David S. Ware's Shakti, his first release since the dissolution of his longstanding quartet, is an outstanding addition to the saxophonist's already extraordinary discography. Ware is reunited with bassist William Parker (a member of the earlier quartet, who goes back to Ware's very first recordings as a leader), with veteran Warren Smith seated in the drum chair formerly occupied by Susie lbarra, Marc Edwards, Whit Dickey and Guillermo E. Brown and, perhaps most notably, idiosyncratic guitarist Joe Morris taking on the chordal role previously handled by pianist Matthew Shipp. It is the clean luminous tone that Morris evinces from his instrument (a somewhat rare quality from an avant-garde guitarist) that distinguishes this group from the preceding one - giving it an airier sound.
Ware himself is still a commanding presence, playing with the spiritually driven cosmic energy that the date's title implies. The opening "Crossing Samsara" begins with an appealing free-bopping motif from which Ware launches into an unrestrained improvisation hearkening to his trinity of well-known influences - Rollins, Ayler and Coltrane - at times taking on the sound of a gospel-toned preaching saxophonist. Morris proves to be an excellent foil, twisting crystalline lines around the rolling rhythms of Parker and Smith, the latter a painterly texturalist who may be the most sympathetic drummer the unit has had yet.

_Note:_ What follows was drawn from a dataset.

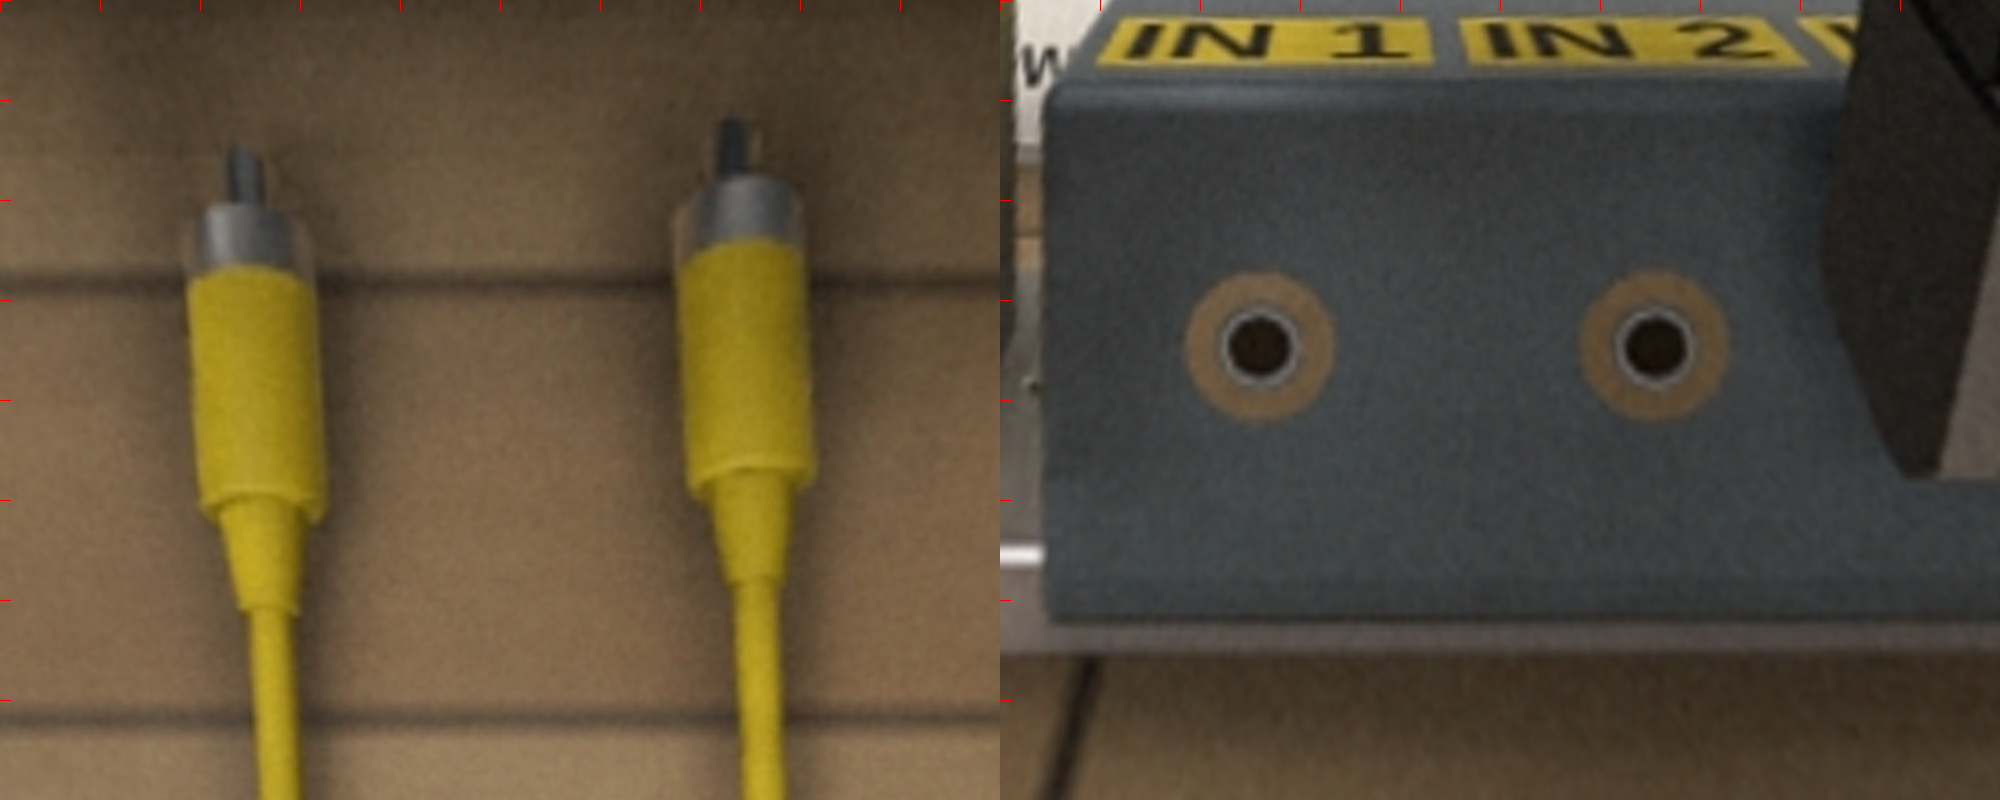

The 18-plus minute "Nataraj" opens with a repeated bass ostinato that leads into an Ornette-ish dirge, with Morris playing a "Lonely Woman"-like line behind Ware's dark brooding tenor. "Reflection" is a melancholic conversation, first between the leader and Parker and then Morris and the bassist, steadily underpinned by Smith's tasteful commentary.
"Namah" begins with Ware on kalimba and Morris playing percussion, Parker bowing bass and Smith playing the colorist on drums and cymbals prior to the leader's evocation of a prayerful melody and an extended improvisation in which he wrestles some very voice-like testimonials from his horns. The repetitive Monk-ish melody "Antidromic," first heard on 1997's Wisdom Of Uncertainty date, is given a well- deserved reprise, the whole band in inspired abandon. The concluding title suite begins with "Durga," an Ayler-ish call-and-response fanfare with guitar as the second voice, and moves, with a superb drum interlude, into the alluring deliberate line "Devi," serving as a bridge to the final movement "Kali," a freewheeling improvisation of transcendental dimensions. Taken as a whole, Shakti is one Ware's finest efforts yet, one that introduces an important new unit with what one hopes is a bright future.